The other exercise required the establishment in each applicant country of an agency capable of implementing Sapard in a manner consistent with the legal provisions negotiated. By the end of 2000 a considerable amount of work was accomplished by the applicant countries to build their Sapard agencies. However, no applicant country had a Sapard agency ready to receive funds and therefore no Community Sapard monies could be transferred to any applicant country by the year-end.

This report details the work done in 2000. It also describes certain developments in 2001 where they are closely linked to that work. This includes the observation that two applicant countries have now received Community Sapard funds and others are making significant progress.

Readers of this report are invited to bear in mind that the Sapard instrument involves Community budget resources. Accountability for their use is crucial.
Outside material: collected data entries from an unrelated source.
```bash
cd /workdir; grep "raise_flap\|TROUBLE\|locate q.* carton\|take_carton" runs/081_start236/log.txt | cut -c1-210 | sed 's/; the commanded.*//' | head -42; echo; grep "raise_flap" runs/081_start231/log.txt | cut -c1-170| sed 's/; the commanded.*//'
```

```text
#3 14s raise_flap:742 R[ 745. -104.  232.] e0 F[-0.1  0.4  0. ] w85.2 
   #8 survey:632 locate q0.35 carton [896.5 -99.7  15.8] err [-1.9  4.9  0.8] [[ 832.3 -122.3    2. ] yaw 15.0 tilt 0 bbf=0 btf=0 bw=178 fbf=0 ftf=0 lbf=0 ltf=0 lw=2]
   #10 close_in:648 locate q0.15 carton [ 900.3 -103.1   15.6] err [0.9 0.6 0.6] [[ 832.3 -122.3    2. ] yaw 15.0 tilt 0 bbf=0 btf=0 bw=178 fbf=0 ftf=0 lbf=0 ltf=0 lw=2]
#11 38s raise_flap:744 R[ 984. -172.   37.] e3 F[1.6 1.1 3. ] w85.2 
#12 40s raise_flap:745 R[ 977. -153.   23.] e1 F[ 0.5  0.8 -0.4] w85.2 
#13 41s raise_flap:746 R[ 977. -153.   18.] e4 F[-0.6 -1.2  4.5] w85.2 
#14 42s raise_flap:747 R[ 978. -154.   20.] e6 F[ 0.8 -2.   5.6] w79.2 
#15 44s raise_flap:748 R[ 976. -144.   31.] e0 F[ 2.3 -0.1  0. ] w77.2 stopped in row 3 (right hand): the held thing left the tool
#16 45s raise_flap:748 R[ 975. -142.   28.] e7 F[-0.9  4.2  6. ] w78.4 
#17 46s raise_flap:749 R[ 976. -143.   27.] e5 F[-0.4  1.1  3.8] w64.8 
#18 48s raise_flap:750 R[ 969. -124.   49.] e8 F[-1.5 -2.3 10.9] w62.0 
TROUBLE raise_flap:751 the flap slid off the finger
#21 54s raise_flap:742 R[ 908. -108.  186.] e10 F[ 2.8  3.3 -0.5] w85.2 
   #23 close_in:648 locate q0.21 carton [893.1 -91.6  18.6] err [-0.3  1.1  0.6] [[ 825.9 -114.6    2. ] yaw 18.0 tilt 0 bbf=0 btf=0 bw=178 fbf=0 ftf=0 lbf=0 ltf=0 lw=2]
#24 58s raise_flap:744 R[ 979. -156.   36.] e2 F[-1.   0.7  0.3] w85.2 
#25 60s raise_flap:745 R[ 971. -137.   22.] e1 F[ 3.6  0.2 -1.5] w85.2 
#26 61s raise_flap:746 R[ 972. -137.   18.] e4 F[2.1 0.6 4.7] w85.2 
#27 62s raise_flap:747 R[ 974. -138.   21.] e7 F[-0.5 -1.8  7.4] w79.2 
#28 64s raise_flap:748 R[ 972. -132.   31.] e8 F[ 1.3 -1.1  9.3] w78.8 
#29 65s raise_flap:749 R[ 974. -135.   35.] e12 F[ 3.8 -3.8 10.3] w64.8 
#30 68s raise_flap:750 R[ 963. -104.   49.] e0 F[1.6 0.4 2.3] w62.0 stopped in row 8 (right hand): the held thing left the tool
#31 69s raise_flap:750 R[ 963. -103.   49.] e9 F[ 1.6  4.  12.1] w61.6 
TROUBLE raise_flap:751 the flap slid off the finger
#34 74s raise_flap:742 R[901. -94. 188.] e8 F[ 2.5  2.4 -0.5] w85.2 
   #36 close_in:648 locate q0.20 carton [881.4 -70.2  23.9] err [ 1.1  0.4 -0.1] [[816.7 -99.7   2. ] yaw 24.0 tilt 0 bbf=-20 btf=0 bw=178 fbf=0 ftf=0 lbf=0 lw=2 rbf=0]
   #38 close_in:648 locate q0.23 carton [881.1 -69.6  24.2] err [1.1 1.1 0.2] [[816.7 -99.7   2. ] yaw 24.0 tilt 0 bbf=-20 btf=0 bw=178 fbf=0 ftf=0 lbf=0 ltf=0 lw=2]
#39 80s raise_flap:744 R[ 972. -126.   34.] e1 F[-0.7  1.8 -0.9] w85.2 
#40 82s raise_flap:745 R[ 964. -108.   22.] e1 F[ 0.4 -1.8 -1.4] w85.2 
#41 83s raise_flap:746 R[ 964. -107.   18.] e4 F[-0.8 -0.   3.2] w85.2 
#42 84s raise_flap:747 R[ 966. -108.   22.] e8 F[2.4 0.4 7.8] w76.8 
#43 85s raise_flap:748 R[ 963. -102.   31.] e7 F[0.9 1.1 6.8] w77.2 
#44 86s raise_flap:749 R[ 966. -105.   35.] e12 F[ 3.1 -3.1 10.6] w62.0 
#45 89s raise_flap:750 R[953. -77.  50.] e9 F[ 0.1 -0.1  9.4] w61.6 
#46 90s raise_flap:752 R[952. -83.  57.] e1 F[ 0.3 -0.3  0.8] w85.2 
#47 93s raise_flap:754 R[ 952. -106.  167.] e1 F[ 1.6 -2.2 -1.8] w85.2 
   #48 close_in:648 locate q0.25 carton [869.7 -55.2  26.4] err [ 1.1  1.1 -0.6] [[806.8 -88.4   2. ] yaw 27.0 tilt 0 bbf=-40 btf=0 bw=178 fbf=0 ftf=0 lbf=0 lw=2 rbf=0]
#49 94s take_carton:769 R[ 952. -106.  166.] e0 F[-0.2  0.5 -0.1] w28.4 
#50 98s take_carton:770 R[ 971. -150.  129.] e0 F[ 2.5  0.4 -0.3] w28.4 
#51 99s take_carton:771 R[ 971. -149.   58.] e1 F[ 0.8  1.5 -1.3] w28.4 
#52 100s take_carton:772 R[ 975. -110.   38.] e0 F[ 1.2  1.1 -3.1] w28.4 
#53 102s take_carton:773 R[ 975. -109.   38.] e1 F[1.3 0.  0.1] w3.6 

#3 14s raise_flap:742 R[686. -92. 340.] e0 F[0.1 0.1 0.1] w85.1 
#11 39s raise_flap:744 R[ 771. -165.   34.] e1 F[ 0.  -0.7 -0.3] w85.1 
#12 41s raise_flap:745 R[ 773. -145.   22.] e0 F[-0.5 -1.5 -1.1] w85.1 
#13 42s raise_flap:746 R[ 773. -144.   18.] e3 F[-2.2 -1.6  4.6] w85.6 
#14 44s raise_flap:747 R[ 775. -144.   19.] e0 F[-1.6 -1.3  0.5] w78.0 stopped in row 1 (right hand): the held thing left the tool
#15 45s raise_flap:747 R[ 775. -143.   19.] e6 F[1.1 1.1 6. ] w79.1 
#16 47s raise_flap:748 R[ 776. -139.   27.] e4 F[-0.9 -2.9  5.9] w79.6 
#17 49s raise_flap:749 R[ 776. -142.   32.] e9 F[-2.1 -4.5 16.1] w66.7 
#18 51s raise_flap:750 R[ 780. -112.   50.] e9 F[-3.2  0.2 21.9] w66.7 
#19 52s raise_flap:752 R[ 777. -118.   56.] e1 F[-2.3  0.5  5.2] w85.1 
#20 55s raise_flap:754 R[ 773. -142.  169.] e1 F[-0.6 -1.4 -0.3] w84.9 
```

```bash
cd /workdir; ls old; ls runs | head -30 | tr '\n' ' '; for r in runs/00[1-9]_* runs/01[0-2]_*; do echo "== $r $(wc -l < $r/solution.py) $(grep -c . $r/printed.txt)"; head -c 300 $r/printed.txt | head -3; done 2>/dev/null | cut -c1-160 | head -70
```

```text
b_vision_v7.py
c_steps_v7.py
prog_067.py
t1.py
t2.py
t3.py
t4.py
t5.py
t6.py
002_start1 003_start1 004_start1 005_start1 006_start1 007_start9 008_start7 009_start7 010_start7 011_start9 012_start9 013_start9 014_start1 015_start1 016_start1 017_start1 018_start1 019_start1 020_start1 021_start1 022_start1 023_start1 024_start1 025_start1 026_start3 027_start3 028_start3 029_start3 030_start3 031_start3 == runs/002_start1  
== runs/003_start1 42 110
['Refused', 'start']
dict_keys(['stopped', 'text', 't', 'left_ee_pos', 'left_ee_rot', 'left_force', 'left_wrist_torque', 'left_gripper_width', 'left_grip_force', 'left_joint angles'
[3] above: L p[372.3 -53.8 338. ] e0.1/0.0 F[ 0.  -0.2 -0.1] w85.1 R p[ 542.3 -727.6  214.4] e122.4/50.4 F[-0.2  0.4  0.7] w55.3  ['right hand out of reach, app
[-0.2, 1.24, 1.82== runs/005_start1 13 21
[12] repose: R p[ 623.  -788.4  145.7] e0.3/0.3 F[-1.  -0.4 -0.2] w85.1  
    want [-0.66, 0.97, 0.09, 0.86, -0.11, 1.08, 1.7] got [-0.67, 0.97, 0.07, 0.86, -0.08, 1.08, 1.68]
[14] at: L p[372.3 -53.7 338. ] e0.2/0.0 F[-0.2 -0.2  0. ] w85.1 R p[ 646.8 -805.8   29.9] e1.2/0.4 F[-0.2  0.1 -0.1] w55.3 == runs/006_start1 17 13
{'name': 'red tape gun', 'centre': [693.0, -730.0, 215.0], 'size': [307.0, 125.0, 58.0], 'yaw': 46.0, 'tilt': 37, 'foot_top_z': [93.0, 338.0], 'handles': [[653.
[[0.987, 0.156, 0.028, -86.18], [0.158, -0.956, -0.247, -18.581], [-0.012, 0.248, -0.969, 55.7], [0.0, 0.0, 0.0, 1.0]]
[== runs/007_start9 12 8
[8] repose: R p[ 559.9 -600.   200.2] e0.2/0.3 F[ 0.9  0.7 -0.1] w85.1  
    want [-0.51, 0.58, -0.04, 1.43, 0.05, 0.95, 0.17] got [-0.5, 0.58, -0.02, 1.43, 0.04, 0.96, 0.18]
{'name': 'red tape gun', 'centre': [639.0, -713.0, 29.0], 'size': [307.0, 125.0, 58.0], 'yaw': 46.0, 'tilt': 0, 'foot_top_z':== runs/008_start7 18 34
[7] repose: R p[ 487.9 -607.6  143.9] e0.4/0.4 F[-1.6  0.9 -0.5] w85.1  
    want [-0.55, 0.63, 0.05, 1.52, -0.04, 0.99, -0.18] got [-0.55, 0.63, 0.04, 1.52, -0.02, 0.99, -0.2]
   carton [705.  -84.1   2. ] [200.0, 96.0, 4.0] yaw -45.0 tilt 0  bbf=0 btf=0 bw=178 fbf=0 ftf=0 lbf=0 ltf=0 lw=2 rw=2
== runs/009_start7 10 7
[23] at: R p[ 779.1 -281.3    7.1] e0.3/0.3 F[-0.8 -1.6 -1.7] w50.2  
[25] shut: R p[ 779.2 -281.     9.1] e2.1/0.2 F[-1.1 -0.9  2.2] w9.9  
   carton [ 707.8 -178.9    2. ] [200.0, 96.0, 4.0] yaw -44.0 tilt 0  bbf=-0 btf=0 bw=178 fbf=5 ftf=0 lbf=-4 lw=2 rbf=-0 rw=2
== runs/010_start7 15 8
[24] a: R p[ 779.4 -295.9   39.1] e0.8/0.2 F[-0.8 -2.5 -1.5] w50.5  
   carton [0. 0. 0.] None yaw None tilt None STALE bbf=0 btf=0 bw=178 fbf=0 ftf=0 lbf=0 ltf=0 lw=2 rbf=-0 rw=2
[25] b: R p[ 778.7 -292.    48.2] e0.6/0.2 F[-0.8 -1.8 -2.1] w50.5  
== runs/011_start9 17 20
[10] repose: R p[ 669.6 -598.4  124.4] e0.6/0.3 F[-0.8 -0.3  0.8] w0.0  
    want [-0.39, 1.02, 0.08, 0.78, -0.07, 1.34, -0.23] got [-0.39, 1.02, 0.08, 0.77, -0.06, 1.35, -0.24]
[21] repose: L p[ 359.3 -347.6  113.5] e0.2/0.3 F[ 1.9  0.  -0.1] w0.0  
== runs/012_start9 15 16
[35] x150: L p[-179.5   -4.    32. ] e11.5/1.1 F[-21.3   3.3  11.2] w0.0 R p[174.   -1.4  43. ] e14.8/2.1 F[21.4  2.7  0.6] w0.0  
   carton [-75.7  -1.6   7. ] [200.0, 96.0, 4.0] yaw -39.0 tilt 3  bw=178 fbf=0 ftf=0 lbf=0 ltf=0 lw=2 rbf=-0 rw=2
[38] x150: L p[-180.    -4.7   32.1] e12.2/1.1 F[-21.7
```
Sapard is also an exercise in practical institution building, whereby organs in each applicant country are created and given important management responsibilities, including that of accounting for these resources. This work will be of inestimable value once the countries become Member States. It is however a major task, because for all applicant countries both the concept and the practice of granting public money to support the large number of investments envisaged under Sapard is unprecedented.

Overall the applicant countries made great strides in 2000 towards constructing systems capable of managing the Sapard instrument correctly. The Commission acknowledges the enormous efforts made by a great number of people in each applicant country and their continuing, dedicated, hard work to prepare for Sapard to become operational, although in certain cases these efforts are unlikely to be sufficient to allow Sapard funds to flow before end 2001.